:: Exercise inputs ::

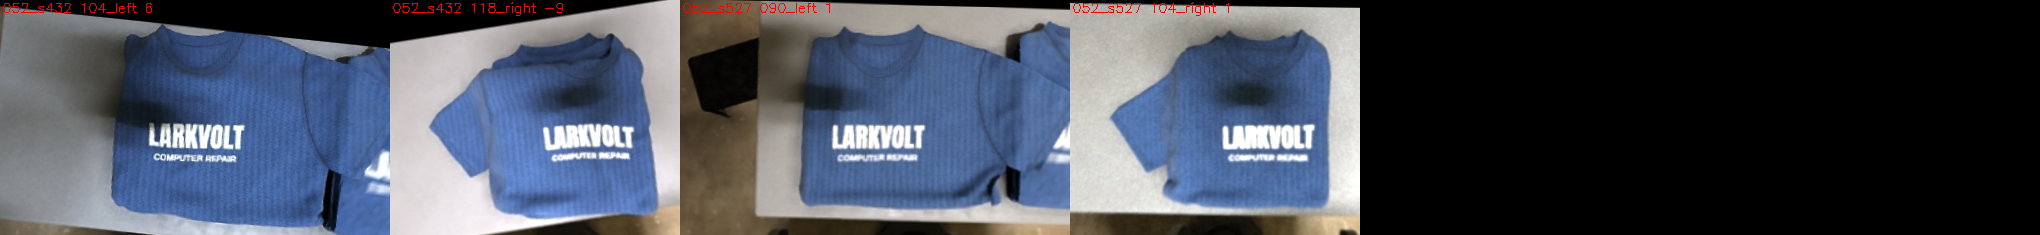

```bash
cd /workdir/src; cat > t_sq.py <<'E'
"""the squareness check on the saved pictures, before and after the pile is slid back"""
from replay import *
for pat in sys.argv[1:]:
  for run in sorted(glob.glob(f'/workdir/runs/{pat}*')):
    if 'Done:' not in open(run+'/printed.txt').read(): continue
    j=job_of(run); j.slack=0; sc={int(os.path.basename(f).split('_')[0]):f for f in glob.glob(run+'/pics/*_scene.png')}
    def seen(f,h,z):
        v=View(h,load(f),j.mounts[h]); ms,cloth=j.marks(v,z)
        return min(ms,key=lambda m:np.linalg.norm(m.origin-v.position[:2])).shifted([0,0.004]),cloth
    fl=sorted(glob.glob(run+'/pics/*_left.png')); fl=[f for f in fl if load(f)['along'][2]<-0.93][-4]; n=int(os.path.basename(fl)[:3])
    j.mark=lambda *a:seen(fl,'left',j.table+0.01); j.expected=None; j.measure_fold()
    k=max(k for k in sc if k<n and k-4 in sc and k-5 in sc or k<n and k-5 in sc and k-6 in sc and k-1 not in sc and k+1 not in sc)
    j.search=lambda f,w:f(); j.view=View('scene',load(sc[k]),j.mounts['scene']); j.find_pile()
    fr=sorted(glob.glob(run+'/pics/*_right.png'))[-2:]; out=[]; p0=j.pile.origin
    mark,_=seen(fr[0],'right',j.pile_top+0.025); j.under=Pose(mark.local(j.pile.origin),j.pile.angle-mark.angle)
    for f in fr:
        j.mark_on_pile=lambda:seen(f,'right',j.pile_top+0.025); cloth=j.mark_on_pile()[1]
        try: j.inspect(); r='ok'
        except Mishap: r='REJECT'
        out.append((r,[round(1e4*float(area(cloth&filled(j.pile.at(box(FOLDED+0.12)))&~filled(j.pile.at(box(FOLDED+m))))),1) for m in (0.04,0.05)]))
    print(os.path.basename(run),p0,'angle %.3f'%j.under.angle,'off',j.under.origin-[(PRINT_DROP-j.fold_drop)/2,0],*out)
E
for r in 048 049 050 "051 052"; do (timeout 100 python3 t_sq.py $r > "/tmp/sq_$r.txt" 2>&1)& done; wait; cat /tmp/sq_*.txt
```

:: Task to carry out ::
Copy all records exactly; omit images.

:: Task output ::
```bash
cd /workdir/src; cat > t_sq.py <<'E'
"""the squareness check on the saved pictures, before and after the pile is slid back"""
from replay import *
for pat in sys.argv[1:]:
  for run in sorted(glob.glob(f'/workdir/runs/{pat}*')):
    if 'Done:' not in open(run+'/printed.txt').read(): continue
    j=job_of(run); j.slack=0; sc={int(os.path.basename(f).split('_')[0]):f for f in glob.glob(run+'/pics/*_scene.png')}
    def seen(f,h,z):
        v=View(h,load(f),j.mounts[h]); ms,cloth=j.marks(v,z)
        return min(ms,key=lambda m:np.linalg.norm(m.origin-v.position[:2])).shifted([0,0.004]),cloth
    fl=sorted(glob.glob(run+'/pics/*_left.png')); fl=[f for f in fl if load(f)['along'][2]<-0.93][-4]; n=int(os.path.basename(fl)[:3])
    j.mark=lambda *a:seen(fl,'left',j.table+0.01); j.expected=None; j.measure_fold()
    k=max(k for k in sc if k<n and k-4 in sc and k-5 in sc or k<n and k-5 in sc and k-6 in sc and k-1 not in sc and k+1 not in sc)
    j.search=lambda f,w:f(); j.view=View('scene',load(sc[k]),j.mounts['scene']); j.find_pile()
    fr=sorted(glob.glob(run+'/pics/*_right.png'))[-2:]; out=[]; p0=j.pile.origin
    mark,_=seen(fr[0],'right',j.pile_top+0.025); j.under=Pose(mark.local(j.pile.origin),j.pile.angle-mark.angle)
    for f in fr:
        j.mark_on_pile=lambda:seen(f,'right',j.pile_top+0.025); cloth=j.mark_on_pile()[1]
        try: j.inspect(); r='ok'
        except Mishap: r='REJECT'
        out.append((r,[round(1e4*float(area(cloth&filled(j.pile.at(box(FOLDED+0.12)))&~filled(j.pile.at(box(FOLDED+m))))),1) for m in (0.04,0.05)]))
    print(os.path.basename(run),p0,'angle %.3f'%j.under.angle,'off',j.under.origin-[(PRINT_DROP-j.fold_drop)/2,0],*out)
E
for r in 048 049 050 "051 052"; do (timeout 100 python3 t_sq.py $r > "/tmp/sq_$r.txt" 2>&1)& done; wait; cat /tmp/sq_*.txt
```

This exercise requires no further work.